A major Kindred Healthcare (NYSE: KND) shareholder on Tuesday continued to forcefully protest the company’s planned sale to Humana and private equity firms, arguing in a publicly released letter that the deal would hurt shareholders but line the pockets of Kindred’s directors and top executives.
New York-based Brigade Capital Management has a 5.8% stake in Kindred, and the firm first came out against the planned $4.1 billion transaction shortly after it was announced in December. The deal would divide Kindred into two parts, with the company’s massive home health and hospice arm to be jointly owned by insurance giant Humana (NYSE: HUM) and private equity firms TPG Capital and Welsh, Carson, Anderson & Stowe (WCAS).

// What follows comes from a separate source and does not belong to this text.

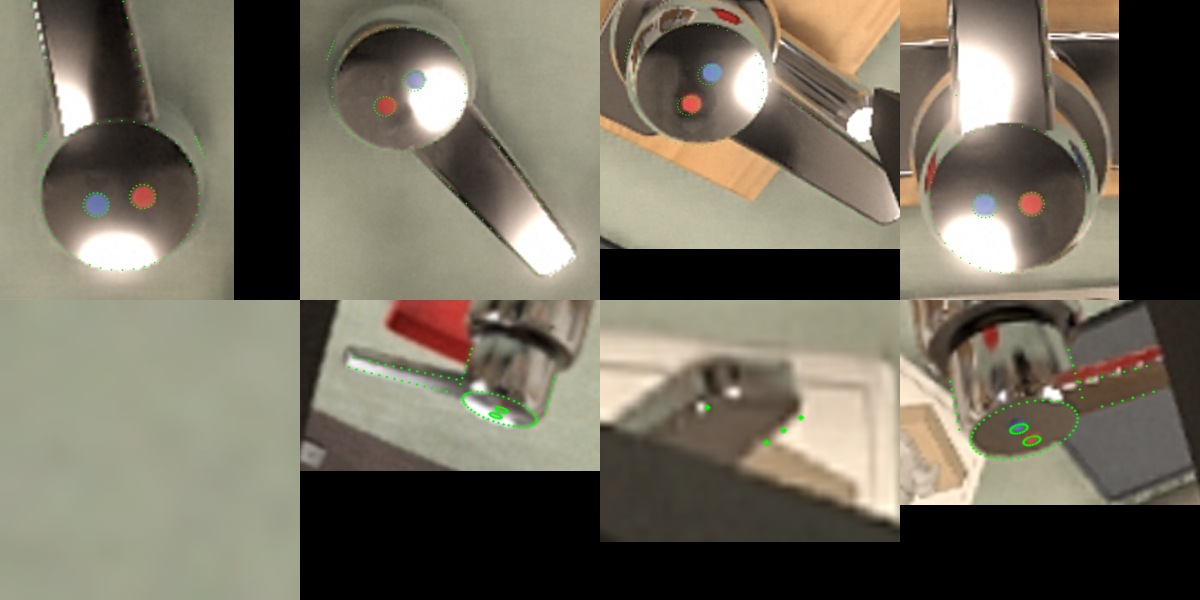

In a Dec. 27 letter, Brigade argued that the acquisition price of $9 per share is inadequate. Since that time, the firm has escalated its opposition, recently filing a lawsuit to block the transaction.
Brigade’s latest letter is addressed to Kindred CEO and President Benjamin Breier and runs longer than 2,000 words. It was released Tuesday, in light of a report from Institutional Shareholder Services (ISS)—a large proxy advisory firm—that recommended shareholders vote in favor of the deal.
In making that recommendation, ISS “appears to place undue weight on management’s and the Board’s self-interested view that remaining independent outweighs the risks of rewarding Kindred’s existing shareholders by navigating the regulatory environment and managing the company’s capital structure,” Brigade’s letter states.
That is, Kindred’s management has been making the case to investors that if they were patient, they would see the company’s struggling share price make a turnaround. That argument was based on several factors, including that Kindred had not yet seen the full financial upside from shedding its skilled nursing facility division.
Now, though, Kindred’s management and board are singing a different tune, painting an unrealistically bleak picture of the business environment facing the company in order to rally support for the transaction, Brigade is arguing. For instance, the full benefits of the federal tax reform package have not been properly weighed, while the regulatory environment also has brightened in recent weeks and months, the firm says.
Of particular significance, fears were swirling throughout 2017 regarding a new home health Medicare payment model, known as the Home Health Groupings Model (HHGM), and these concerns and uncertainties had been suppressing Kindred’s share price. HHGM ultimately did not move forward.
“Most critically, the board and management did not go back to the bargaining table following [the Centers for Medicare & Medicaid Services’] decision to not finalize the HHGM proposal, removing a significant overhang,” the letter states. “We view this as an abrogation of the board’s basic duty to secure maximum value for Kindred’s existing shareholders.”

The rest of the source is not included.